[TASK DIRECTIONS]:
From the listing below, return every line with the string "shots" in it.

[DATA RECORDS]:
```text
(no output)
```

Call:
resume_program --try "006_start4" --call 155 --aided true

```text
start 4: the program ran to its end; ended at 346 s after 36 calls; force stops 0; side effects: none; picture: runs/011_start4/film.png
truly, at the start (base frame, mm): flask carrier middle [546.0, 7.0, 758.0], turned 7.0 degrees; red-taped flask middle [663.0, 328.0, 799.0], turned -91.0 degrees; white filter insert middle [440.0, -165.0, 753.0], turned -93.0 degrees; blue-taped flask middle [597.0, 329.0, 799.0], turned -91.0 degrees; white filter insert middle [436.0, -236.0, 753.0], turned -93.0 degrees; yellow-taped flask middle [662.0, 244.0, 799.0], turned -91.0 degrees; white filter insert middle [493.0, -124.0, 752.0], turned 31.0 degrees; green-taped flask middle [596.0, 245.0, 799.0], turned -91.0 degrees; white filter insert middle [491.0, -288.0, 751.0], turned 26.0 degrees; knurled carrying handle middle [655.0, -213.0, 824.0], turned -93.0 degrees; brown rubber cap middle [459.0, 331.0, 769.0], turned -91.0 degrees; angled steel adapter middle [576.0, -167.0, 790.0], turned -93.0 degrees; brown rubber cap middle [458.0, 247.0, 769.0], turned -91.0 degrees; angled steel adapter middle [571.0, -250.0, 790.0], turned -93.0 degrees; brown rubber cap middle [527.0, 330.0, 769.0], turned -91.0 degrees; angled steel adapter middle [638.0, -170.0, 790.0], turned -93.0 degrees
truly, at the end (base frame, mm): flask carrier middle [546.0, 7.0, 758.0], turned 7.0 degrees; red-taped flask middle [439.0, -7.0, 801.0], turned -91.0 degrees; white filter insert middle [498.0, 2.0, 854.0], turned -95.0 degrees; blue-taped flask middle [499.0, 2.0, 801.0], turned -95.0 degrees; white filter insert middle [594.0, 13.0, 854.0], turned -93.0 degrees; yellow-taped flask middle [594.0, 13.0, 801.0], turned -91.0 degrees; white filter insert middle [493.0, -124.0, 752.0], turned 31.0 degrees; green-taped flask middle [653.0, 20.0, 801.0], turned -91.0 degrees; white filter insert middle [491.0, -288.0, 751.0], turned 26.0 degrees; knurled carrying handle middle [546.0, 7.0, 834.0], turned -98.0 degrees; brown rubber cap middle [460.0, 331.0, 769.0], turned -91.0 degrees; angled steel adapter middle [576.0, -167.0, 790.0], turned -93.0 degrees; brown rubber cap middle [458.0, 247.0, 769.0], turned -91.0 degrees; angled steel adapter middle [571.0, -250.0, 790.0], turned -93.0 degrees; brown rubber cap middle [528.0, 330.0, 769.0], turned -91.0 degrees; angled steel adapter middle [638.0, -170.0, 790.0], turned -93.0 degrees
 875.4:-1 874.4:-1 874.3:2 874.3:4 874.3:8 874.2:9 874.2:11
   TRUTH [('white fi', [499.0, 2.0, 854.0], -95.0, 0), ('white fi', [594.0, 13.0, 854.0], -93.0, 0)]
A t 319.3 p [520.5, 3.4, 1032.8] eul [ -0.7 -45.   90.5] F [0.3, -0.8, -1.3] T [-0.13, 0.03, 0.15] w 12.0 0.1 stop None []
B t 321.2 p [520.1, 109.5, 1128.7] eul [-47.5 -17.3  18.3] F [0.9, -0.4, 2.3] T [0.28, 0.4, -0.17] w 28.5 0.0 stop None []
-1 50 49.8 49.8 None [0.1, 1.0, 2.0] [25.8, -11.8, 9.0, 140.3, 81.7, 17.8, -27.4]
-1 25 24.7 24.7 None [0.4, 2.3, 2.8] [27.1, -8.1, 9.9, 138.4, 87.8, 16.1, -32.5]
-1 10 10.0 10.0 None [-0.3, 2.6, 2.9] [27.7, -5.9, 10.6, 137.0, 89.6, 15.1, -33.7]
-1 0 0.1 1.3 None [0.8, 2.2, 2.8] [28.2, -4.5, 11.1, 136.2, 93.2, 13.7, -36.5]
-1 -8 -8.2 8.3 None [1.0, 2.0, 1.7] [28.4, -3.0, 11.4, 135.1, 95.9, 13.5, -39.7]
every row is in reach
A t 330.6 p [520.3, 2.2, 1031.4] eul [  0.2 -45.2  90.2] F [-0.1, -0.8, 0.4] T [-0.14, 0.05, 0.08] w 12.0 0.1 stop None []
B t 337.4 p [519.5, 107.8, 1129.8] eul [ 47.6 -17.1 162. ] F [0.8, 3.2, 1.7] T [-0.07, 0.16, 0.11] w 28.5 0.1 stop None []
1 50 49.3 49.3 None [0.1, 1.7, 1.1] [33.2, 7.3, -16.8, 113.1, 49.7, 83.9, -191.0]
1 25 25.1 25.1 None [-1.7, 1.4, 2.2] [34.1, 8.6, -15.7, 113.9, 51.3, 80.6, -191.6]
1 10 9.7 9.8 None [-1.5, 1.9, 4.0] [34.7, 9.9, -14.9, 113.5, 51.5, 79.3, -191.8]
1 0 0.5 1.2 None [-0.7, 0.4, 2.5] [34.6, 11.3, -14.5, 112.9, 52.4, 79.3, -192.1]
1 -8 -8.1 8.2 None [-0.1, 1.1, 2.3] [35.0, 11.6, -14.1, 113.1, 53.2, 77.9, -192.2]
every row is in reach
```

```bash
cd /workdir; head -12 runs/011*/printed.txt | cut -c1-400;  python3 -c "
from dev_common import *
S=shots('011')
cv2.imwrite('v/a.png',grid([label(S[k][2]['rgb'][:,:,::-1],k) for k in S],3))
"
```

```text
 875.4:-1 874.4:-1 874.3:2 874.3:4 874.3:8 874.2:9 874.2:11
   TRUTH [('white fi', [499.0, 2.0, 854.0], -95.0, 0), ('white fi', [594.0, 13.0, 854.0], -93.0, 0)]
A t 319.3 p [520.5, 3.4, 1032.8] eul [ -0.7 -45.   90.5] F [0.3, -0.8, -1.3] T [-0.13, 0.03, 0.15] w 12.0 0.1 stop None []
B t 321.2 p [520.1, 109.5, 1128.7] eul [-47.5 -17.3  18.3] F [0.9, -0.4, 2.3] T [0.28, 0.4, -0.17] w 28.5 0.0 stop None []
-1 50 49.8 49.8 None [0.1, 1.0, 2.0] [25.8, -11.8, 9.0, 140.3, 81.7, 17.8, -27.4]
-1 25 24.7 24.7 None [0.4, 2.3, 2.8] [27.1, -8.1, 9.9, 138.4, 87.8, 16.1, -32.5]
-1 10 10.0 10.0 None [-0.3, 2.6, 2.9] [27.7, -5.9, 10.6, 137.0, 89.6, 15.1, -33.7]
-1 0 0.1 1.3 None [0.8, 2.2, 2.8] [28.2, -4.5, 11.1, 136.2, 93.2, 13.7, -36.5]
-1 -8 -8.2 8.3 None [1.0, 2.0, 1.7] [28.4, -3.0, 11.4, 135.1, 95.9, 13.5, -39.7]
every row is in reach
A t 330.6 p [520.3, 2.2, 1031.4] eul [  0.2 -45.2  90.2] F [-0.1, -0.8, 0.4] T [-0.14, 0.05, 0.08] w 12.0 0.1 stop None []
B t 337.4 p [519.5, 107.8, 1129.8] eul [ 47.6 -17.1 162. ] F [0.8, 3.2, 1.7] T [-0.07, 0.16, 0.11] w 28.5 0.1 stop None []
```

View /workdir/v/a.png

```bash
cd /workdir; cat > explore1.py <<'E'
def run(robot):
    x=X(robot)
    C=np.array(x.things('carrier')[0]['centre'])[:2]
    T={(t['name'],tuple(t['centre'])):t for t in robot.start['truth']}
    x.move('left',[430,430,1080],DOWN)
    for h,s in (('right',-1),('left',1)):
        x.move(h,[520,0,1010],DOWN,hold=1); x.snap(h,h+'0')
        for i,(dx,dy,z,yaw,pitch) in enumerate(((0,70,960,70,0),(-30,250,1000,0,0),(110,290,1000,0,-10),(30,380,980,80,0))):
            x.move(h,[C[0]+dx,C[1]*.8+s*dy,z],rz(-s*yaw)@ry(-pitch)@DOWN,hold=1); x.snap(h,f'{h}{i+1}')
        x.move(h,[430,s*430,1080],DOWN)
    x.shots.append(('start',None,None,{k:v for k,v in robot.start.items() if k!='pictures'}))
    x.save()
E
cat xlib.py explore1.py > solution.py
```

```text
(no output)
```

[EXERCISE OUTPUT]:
S=shots('011')
    x.shots.append(('start',None,None,{k:v for k,v in robot.start.items() if k!='pictures'}))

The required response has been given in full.